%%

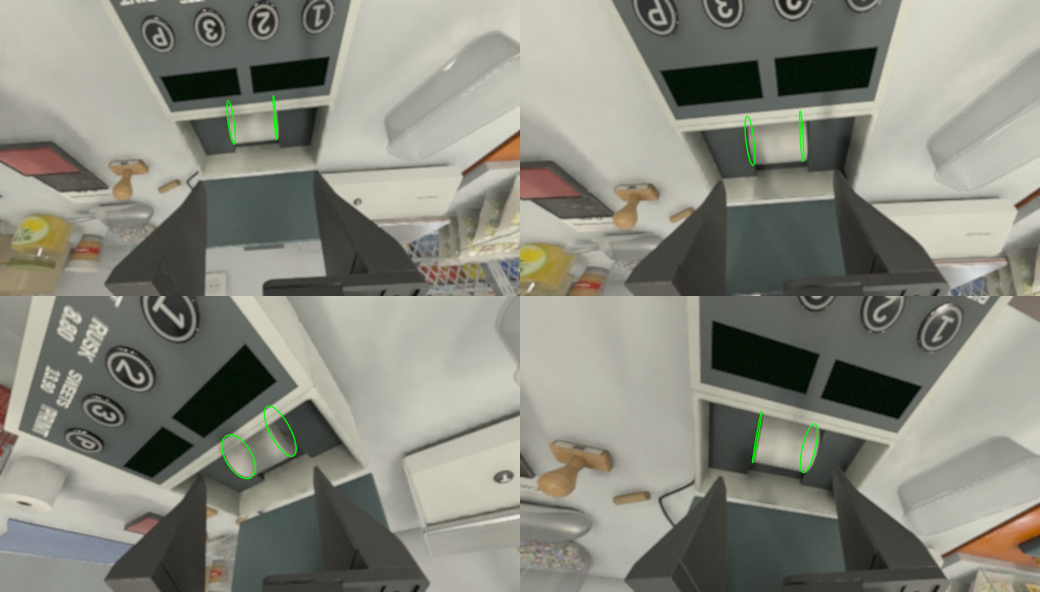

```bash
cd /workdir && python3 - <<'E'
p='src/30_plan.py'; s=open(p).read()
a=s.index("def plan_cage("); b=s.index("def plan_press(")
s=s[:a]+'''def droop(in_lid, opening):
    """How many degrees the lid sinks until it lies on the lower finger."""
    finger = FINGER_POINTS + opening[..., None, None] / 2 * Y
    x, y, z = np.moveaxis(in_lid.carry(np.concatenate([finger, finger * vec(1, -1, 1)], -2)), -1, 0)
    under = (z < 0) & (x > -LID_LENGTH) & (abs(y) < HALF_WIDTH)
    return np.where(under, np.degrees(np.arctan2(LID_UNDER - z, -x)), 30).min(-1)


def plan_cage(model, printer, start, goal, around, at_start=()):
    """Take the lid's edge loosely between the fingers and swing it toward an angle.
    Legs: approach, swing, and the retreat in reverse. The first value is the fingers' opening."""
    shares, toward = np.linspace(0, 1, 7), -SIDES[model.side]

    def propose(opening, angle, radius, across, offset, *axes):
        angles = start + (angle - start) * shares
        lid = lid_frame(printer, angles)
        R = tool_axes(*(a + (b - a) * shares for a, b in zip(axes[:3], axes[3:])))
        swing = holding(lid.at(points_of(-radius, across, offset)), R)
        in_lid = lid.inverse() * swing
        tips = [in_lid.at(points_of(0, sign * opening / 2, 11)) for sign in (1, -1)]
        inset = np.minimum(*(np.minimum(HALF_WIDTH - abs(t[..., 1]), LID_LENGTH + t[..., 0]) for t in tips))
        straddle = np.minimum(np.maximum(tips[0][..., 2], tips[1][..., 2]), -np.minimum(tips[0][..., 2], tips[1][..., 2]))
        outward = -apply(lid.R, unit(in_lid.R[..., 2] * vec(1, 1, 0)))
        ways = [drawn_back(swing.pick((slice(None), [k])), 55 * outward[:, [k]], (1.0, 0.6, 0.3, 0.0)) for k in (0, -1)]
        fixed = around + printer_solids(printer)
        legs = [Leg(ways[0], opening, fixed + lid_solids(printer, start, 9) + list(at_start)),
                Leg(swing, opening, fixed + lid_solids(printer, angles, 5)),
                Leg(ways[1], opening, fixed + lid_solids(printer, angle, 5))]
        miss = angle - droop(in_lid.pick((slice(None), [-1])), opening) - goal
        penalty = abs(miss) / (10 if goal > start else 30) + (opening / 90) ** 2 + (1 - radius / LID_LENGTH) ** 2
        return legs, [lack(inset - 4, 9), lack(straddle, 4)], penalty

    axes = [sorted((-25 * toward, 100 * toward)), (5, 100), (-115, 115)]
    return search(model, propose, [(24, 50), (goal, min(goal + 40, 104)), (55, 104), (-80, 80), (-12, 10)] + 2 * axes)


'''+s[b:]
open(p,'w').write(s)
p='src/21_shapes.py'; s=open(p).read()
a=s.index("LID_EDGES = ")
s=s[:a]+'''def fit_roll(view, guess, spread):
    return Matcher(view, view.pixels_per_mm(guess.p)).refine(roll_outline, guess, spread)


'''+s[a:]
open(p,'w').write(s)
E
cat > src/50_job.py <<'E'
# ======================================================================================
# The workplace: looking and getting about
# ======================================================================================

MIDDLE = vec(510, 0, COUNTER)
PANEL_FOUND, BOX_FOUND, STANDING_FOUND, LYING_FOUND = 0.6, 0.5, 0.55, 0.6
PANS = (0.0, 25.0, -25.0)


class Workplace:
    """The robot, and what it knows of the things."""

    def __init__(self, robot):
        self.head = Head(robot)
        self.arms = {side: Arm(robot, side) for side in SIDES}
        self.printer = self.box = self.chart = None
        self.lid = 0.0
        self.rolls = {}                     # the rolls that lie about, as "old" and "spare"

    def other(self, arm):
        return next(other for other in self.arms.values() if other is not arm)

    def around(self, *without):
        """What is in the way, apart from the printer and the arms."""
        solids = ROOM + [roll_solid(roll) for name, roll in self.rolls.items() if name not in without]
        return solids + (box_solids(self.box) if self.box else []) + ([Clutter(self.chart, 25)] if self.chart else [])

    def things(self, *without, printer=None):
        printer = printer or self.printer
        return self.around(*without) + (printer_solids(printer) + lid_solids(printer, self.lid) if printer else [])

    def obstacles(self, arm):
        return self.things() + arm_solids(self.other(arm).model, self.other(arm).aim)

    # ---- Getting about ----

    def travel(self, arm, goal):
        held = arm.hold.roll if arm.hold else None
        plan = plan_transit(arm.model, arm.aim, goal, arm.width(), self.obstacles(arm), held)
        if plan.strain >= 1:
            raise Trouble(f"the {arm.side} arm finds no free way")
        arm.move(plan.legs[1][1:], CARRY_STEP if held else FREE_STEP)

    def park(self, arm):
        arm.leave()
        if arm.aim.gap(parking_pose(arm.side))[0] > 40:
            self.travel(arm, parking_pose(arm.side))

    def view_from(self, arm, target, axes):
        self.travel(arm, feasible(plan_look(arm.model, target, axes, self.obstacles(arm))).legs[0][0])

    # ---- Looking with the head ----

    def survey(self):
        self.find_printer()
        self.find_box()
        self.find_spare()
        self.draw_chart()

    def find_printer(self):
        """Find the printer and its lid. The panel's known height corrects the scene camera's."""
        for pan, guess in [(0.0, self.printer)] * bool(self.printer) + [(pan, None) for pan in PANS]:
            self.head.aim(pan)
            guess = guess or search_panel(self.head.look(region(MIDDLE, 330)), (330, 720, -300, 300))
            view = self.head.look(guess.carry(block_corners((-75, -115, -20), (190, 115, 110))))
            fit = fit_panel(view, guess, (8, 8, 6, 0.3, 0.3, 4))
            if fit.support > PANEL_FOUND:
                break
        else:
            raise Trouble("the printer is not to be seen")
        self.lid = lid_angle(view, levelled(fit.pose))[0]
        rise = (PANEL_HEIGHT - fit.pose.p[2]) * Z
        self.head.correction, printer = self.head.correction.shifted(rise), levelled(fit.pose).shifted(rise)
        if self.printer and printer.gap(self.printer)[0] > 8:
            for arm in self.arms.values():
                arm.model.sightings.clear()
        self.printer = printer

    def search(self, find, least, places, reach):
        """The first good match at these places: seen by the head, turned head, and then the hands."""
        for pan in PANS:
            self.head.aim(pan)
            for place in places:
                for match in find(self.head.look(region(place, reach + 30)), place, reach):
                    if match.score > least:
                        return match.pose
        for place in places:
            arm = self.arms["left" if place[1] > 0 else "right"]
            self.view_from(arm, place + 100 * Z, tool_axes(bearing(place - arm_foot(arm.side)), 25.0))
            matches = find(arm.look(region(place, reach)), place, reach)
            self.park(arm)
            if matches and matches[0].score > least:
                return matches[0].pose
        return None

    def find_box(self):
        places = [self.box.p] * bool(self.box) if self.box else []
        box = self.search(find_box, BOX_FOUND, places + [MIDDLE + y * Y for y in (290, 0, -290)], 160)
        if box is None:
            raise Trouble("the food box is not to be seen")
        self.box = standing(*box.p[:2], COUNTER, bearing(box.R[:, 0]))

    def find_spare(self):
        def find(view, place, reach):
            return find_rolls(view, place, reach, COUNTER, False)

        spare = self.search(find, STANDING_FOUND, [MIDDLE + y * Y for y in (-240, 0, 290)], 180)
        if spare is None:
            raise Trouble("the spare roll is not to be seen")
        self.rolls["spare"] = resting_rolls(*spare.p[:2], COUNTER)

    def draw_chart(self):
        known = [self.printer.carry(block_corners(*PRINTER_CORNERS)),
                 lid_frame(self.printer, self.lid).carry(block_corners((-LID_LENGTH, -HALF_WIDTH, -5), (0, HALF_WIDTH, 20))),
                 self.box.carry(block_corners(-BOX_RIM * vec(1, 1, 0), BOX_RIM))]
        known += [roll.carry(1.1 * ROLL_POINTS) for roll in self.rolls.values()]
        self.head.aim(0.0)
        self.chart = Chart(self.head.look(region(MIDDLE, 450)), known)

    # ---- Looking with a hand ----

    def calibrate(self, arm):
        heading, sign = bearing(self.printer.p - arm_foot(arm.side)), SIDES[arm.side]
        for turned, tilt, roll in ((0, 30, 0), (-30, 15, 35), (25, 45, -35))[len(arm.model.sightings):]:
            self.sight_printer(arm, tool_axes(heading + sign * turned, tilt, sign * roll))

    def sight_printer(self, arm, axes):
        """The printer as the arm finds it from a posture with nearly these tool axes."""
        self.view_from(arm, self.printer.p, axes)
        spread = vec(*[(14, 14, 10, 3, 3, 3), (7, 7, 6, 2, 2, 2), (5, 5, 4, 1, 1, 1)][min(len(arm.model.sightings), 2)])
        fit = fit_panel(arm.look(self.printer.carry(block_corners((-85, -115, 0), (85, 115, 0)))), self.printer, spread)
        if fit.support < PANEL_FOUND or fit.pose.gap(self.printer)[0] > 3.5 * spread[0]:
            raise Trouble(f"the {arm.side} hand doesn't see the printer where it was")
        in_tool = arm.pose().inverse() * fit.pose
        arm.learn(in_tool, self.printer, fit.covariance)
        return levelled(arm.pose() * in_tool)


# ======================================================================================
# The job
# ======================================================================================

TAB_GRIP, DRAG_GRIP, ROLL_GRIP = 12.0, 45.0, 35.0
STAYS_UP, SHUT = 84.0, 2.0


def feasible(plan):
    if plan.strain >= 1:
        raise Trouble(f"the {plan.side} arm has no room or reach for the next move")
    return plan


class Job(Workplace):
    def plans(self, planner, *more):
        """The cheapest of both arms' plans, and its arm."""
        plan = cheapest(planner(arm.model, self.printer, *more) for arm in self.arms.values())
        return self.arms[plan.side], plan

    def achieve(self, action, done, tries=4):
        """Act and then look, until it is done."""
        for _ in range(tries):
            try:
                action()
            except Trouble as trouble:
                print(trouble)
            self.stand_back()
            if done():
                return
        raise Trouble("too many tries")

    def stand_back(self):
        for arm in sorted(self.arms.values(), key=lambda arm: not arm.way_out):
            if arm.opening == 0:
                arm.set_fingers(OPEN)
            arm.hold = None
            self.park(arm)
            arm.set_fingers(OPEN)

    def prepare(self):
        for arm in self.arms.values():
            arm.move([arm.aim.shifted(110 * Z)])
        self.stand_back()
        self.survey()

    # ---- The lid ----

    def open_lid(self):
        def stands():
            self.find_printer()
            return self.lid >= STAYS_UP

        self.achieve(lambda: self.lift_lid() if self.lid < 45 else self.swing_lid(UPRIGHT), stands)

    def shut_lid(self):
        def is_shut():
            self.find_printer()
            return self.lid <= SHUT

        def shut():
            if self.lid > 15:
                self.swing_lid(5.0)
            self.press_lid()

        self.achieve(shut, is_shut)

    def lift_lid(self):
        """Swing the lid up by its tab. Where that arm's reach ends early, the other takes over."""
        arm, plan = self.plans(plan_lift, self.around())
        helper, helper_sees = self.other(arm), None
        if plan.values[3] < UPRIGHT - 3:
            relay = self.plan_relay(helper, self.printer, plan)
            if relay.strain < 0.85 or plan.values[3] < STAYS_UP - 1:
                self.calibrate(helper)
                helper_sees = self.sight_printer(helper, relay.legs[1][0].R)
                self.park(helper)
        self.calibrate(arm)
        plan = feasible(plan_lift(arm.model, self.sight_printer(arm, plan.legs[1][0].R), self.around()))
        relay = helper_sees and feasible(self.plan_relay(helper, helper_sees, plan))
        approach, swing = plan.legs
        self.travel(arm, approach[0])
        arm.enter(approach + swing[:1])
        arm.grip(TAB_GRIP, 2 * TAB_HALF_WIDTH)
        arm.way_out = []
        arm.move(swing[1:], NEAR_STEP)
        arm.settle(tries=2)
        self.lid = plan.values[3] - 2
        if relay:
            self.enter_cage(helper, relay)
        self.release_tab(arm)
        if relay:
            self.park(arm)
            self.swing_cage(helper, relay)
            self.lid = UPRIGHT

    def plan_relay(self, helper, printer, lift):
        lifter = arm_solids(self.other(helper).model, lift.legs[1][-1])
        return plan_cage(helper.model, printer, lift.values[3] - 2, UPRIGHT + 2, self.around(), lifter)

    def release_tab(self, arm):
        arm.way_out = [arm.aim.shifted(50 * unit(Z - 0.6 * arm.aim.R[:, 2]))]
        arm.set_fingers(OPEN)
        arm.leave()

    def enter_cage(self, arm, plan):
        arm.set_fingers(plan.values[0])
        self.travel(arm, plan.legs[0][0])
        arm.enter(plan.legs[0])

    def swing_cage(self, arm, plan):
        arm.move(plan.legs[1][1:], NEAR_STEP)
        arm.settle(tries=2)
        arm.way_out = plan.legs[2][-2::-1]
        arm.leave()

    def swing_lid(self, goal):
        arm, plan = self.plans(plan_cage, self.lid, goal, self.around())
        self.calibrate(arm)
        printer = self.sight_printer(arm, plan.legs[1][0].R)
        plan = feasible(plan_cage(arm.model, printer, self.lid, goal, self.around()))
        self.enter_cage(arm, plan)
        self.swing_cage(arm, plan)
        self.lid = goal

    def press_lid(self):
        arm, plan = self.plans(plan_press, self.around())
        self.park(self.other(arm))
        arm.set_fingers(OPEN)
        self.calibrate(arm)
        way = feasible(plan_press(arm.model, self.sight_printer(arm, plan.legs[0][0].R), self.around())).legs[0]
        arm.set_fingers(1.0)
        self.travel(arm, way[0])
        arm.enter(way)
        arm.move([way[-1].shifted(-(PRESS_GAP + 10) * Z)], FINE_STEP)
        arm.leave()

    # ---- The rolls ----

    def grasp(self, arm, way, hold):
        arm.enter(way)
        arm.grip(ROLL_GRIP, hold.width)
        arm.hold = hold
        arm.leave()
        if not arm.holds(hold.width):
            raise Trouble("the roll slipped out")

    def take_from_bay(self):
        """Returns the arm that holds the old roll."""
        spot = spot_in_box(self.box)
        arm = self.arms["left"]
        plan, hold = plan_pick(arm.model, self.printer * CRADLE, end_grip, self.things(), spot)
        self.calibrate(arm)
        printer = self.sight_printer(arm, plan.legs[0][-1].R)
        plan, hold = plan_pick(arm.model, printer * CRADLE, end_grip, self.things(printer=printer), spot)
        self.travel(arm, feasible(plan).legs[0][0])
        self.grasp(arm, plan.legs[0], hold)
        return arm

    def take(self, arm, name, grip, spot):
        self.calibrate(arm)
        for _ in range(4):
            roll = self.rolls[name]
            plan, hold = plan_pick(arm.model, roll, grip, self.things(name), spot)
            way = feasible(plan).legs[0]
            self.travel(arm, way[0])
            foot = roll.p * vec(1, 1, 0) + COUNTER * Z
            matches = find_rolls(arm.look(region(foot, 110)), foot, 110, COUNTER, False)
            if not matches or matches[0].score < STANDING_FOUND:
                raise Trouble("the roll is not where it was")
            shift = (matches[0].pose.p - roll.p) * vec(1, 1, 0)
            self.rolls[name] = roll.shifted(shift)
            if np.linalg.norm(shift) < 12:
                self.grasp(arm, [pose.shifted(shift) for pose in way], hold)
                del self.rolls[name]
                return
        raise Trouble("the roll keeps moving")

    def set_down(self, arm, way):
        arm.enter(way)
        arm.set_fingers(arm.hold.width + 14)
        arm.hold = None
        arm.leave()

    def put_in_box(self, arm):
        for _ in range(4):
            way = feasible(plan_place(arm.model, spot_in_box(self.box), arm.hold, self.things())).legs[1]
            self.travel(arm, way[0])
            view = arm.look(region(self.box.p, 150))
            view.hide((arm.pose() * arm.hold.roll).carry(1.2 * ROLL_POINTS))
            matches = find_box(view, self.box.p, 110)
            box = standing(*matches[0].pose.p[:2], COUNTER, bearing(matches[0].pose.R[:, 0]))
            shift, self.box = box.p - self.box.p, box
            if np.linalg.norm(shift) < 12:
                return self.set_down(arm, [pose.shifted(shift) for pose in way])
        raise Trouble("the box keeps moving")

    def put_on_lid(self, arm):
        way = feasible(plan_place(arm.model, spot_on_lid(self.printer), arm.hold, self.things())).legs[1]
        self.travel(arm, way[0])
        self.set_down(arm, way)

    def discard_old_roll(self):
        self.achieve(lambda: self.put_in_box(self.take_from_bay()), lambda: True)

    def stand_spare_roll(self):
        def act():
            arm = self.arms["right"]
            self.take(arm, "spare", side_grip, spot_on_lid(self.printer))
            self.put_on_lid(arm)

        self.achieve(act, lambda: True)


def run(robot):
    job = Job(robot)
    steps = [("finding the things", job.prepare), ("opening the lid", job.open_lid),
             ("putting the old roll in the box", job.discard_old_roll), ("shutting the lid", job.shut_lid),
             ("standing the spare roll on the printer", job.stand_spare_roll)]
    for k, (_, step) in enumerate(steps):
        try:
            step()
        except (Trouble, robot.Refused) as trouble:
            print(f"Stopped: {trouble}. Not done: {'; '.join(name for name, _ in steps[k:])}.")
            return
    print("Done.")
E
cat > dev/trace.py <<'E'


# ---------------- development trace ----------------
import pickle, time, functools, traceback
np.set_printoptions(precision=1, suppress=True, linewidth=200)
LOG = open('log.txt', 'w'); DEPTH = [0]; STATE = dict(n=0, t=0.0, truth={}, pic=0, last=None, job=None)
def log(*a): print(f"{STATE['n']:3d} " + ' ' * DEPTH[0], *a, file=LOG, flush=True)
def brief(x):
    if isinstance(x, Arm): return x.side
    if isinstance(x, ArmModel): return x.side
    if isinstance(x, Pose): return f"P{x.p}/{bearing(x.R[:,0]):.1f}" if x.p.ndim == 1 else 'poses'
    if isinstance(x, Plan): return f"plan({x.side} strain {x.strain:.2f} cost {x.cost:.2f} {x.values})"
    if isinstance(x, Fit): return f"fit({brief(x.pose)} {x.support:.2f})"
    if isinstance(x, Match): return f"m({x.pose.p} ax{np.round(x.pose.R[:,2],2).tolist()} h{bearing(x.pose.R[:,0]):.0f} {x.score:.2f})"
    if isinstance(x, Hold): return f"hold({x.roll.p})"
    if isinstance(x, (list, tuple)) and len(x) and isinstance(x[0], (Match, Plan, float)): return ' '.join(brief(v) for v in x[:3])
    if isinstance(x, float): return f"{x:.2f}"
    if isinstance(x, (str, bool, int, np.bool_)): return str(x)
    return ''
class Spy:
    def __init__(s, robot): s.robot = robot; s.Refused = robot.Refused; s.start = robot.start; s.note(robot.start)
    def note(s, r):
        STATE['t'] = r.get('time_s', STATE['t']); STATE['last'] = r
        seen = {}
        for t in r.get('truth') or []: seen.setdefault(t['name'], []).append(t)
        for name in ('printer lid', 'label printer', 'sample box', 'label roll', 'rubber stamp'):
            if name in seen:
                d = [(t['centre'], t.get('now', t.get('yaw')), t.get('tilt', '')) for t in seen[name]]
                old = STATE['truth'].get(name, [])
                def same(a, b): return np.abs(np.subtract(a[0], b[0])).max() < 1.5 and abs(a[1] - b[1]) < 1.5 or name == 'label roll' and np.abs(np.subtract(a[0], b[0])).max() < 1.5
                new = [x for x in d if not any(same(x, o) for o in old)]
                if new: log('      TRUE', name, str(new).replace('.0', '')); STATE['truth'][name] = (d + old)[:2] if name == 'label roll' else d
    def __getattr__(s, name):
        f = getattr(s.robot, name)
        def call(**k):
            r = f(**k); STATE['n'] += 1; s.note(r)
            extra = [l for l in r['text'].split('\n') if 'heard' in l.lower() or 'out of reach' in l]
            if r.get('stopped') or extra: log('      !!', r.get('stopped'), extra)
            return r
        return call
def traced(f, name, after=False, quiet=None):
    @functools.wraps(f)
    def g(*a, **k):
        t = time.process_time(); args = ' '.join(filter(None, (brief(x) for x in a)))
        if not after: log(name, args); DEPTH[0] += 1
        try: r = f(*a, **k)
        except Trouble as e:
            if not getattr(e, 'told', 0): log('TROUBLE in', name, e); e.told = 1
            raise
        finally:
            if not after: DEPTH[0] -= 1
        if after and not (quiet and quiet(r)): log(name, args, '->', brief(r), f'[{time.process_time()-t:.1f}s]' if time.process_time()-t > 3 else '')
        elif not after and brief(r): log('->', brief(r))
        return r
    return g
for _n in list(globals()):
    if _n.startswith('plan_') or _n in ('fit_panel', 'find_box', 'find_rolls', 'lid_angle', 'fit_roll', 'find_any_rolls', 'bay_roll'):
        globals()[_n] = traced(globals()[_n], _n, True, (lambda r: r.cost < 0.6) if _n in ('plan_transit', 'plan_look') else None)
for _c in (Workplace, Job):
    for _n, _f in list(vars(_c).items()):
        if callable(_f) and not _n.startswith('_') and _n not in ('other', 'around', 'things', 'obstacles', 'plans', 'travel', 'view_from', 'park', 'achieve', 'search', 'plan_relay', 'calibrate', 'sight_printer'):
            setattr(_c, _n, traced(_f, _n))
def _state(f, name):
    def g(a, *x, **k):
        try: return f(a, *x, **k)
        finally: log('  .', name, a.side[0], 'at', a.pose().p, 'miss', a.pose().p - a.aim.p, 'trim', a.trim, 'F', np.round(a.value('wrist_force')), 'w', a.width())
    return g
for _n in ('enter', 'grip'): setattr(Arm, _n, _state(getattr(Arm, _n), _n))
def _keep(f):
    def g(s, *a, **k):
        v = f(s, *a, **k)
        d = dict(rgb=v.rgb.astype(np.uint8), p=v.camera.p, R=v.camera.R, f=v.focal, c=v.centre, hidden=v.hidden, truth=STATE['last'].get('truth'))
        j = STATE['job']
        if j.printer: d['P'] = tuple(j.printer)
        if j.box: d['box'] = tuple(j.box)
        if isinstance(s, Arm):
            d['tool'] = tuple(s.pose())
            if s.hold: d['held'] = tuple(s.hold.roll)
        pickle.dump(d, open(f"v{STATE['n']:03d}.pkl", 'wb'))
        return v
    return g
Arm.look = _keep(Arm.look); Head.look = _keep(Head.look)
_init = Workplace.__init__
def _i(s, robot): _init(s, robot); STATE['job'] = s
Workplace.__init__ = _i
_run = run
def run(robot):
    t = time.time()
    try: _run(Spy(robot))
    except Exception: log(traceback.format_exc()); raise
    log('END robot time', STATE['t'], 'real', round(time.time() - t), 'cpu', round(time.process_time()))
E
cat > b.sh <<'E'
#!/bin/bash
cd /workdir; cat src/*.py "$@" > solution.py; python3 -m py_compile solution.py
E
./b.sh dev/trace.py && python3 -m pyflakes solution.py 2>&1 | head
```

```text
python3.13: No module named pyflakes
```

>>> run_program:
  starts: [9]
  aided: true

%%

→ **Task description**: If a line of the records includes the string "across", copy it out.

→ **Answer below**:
    def propose(opening, angle, radius, across, offset, *axes):
        swing = holding(lid.at(points_of(-radius, across, offset)), R)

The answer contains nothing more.